Ils montrent que chaque forme de coopération a des spécificités en termes de temporalité subjective, qui peuvent en grever l’efficacité. Une coopération complémentaire peut être moins efficace si les règles créées reflètent les stéréotypes que véhicule chaque corps de métier l’un par rapport à l’autre, y compris des stéréotypes liés à la temporalité (cas des médecins attribuant un temps synchrone aux soignants – eux seuls étant supposés avoir le temps de faire des réunions liées au regroupement - en opposition à leur temps prolongé ou en flu – rendant impossible leur présence à ces réunions-). Selon Dameron et Joffre (2007), ces stéréotypes peuvent être explicités et contestés par le développement d’une expertise commune, par exemple en établissant dans le cadre du groupe de projet des « couples de travail » choisis parmi deux corps de métier différents (ici le médecin et le cadre de santé).

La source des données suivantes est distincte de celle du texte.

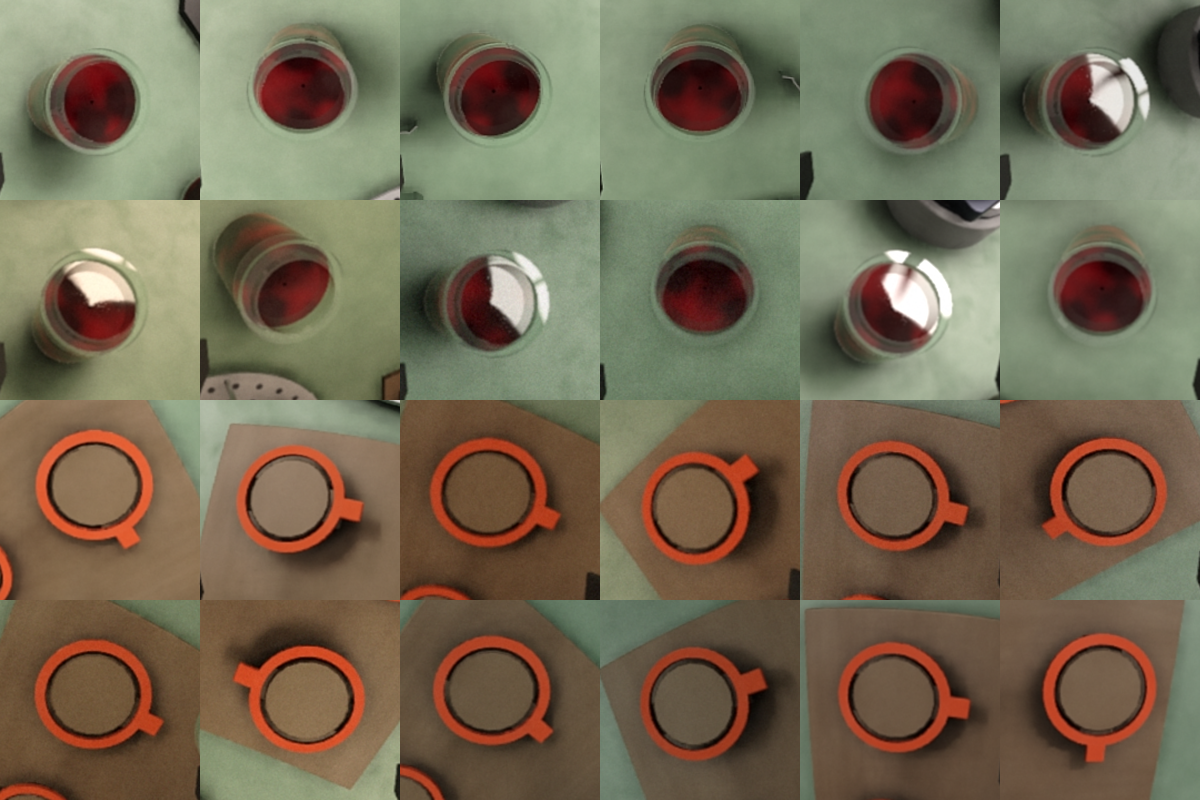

La coopération communautaire peut être améliorée par l’amoindrissement du sentiment d’iniquité entre corps de métier, y compris d’un point de vue temporel. Ainsi, la préséance ressentie des médecins par rapport aux soignants (le temps de travail des soignants étant compressé par le temps de décision des médecins) peut être neutralisée à trois niveaux, selon Dameron et Joffre (2007) : le partage d’expérience entre corps de métier, la neutralité du management, et la reconnaissance de l’équipe, tant dans l’affirmation du groupe (notamment par le chef d’équipe) par rapport à l’extérieur (direction générale par exemple), que dans son existence interne (priorité accordée à la constitution de règles de fonctionnement par le chef de projet), afin de renforcer l’esprit de corps de l’équipe projet.

Conclusion

L’étude menée apporte de nouvelles perspectives à la littérature sur la coopération au sein d’une équipe de projet, en l’abordant sous un angle inédit : celui de la temporalité subjective, de son incidence sur les formes de coopérations générées à travers sa convergence, et de son influence sur la réussite du projet. En effet, les recherches existantes traitent uniquement des liens entre coopération et temps objectif (Mc Allister, 1995) ou de celui du rythme de fixation des échéances (Söderlund, 2002).

Cette recherche n’étudie cependant qu’un seul projet, et dans un cadre assez particulier, celui d’un projet au sein d’un hôpital, qui reste tout de même fortement piloté par la direction générale. Il faudrait la compléter par des investigations sur d’autres terrains. Sur le plan méthodologique, cette recherche est fortement marquée par le contexte particulier des hôpitaux, dont les restructurations peuvent exacerber les tensions déjà présentes au sein du personnel et venir biaiser la construction d’une coopération au sein d’une équipe projet.

Plusieurs pistes de recherches sont envisageables. La première consiste à l’étendre à d’autres terrains comportant les mêmes caractéristiques, et d’isoler l’effet contexte liée au secteur et à l’histoire de l’organisation de la structuration même du projet. Une seconde piste pourrait consister à élargir cette recherche à d’autres types de projets en faisant varier certaines données (projet inter-organisationnel, international).